RV MI (complicates 30–50% of inferior STEMI): classic triad — JVD + clear lungs + hypotension; check V4R routinely on all inferior STEMI; NTG absolutely contraindicated; aggressive IV fluid loading required
Atypical presentations (up to 30% in elderly, diabetics, women): epigastric pain mistaken for GI illness; isolated dyspnea; fatigue; syncope; arm pain; jaw pain — these delay presentation and worsen outcomes; STEMI should be in the differential for any of these in appropriate risk context
Neg
Pt denies tearing/ripping quality chest pain radiating between shoulder blades with BP differential >20 mmHg between arms and widened mediastinum on CXR — argues against aortic dissection (RCA ostium involvement in type A dissection produces classic inferior STEMI pattern on ECG; giving thrombolytics to a dissection = fatal aortic hemorrhage; brief 30-second clinical screen for tearing quality + BP differential before fibrinolysis is mandatory)

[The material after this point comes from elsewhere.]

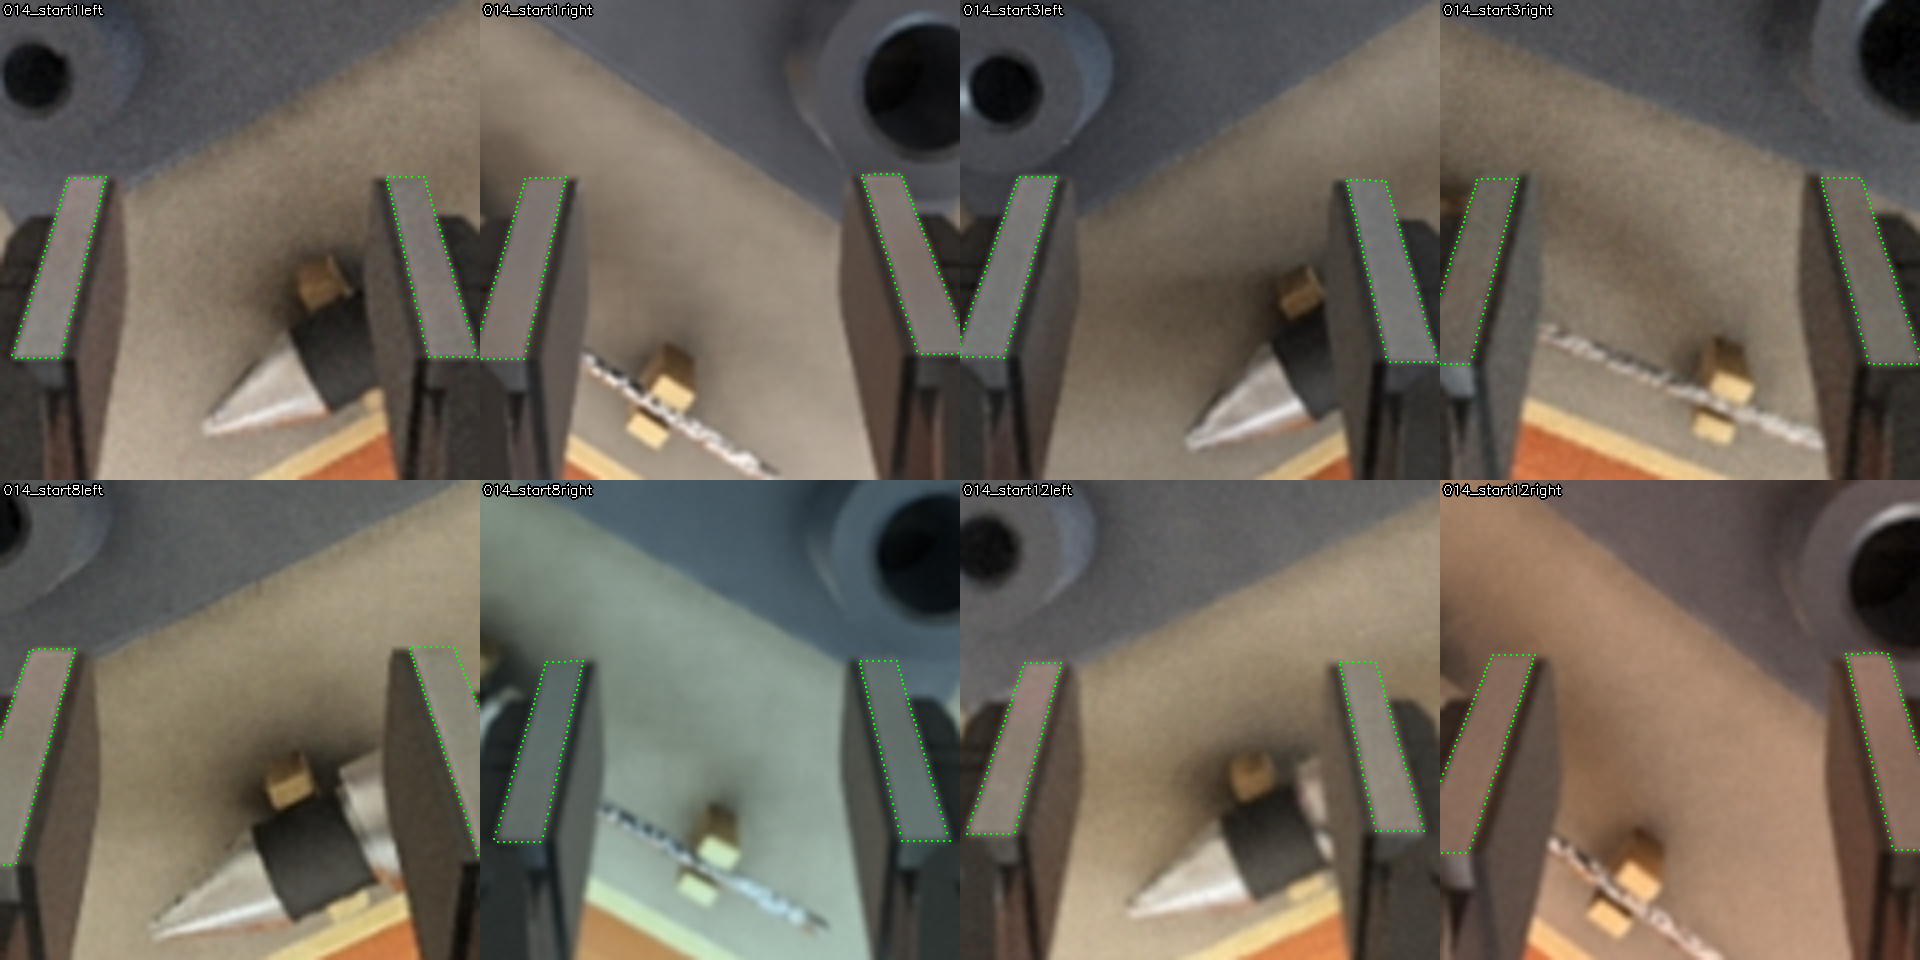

Pt denies diffuse saddle-shaped ST elevation in ALL leads including lateral leads without territorial reciprocal changes, with PR segment depression — argues against pericarditis (STEMI has focal territorial STE + reciprocal ST depression in mirror leads; pericarditis has diffuse STE in virtually all leads, no reciprocal changes except aVR, and PR depression; no focal wall motion abnormality on echo in pericarditis)
Pt denies pleuritic chest pain worsening with inspiration + acute hypoxia + RV dilation without LV dysfunction on echo + tachycardia out of proportion — argues against massive PE producing RV strain pattern (PE: S1Q3T3 on ECG; RV dilation with preserved LV on echo; McConnell sign [apical RV hyperkinesis]; CT-PA confirms)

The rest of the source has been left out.